As the world continues to deal with the economic consequences of the COVID-19 pandemic, interest rates have fallen for many central banks around the globe. The Bank of England recently announced it is considering introducing negative interest rates, in an unprecedented move aimed towards stimulating the ailing economy. However, such a move could have potentially far-reaching implications for UK Pension Schemes.
A judicious oversight of interest rates is imperative to safeguard any economy. After all, central bank interest rates impact almost all financial aspects of daily life. These rates effectively dictate how costly it is for larger banks to borrow from the Bank of England.

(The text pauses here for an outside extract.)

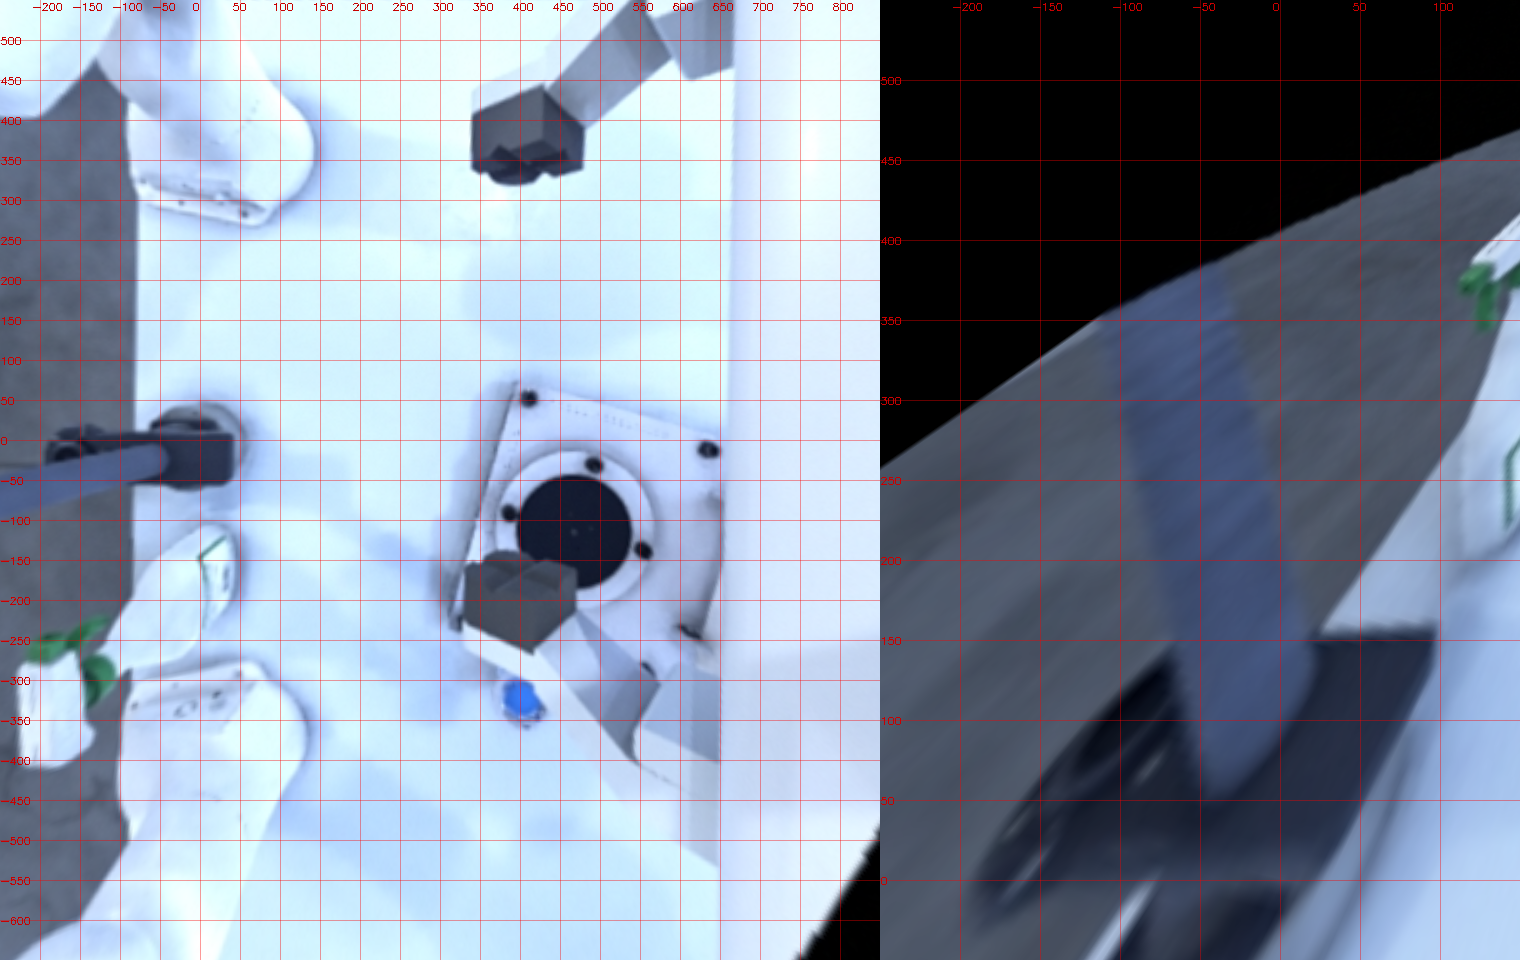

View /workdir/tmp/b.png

In turn, this impacts on the interest rates available to citizens, on everything from personal loans to savings accounts.
How Can Interest Rates be Negative?
The concept of a negative interest rate may seem confusing at first since at its most basic level it implies that one is "compensated" for borrowing money. However, in times of economic hardship, individuals spend less. They often prefer holding money to spend wisely at later times when prices for goods decrease.
As people spend less money, prices fall, and this vicious cycle of deflation and decreased spending becomes persistent. Negative interest rates are meant to break this cycle by making it costly for individuals to hold on to their money. Indeed, with negative interest rates, it is possible savings accounts incur a maintenance cost for their customers.
It is worth mentioning that negative interest rates have been applied in various countries in the past. Most notably, during the ongoing Eurozone crisis, negative rates were introduced to spur economic activity and mitigate deflation. Also, Japan has historically struggled with deflation and originally introduced a 0% interest policy in 1999 that eventually lowered to negative levels in 2016.
Interest Rates and Pension Schemes
One might wonder how low interest rates impact pension plans. Pension plans require companies to place a value on future pay-outs, which are calculated through the lens of current interest rates. Lower interest rates mean that a specific future value requires more capital now.
Therefore, lower interest rates mean that pensions schemes become a more substantial liability for the issuing entity. One only has to examine current corporate pension schemes to notice that globally, corporations have struggled to finance their pensions at current interest rates. In the United States, for example, only 16 Fortune 500 companies offer defined benefits plans. Some, like General Electric, announced it was going to freeze its employee pension plans last year.
Possible Impacts on Pension Schemes
Real interest rates in the UK (taking inflation into account) have been negative since 2014. Hence, there should be no radical change, given the overall notion that paying back a loan with negative interest rates means effectively paying less than the amount borrowed. On the other hand, as interest rates continue to decrease further, pension liabilities will increase, which is the real crux of the issue.
Furthermore, in the past, interest rates could not decrease arbitrarily. At some point, the cost of saving money in banks becomes more expensive than the cost of physically storing this money. This effectively places a floor on how low interest rates can become (including negative values). This concept, however, is radically changing with the increased usage of digital banking, thus effectively reducing this floor. This introduces further uncertainty on how low interest rates may yet fall, even if they become negative, which in turn increases the present value of pension liabilities.
We are living in a time of unforeseen uncertainty and financial hardship. As interest rates decrease, even possibly becoming negative, pension providers must be cautious with valuation liabilities.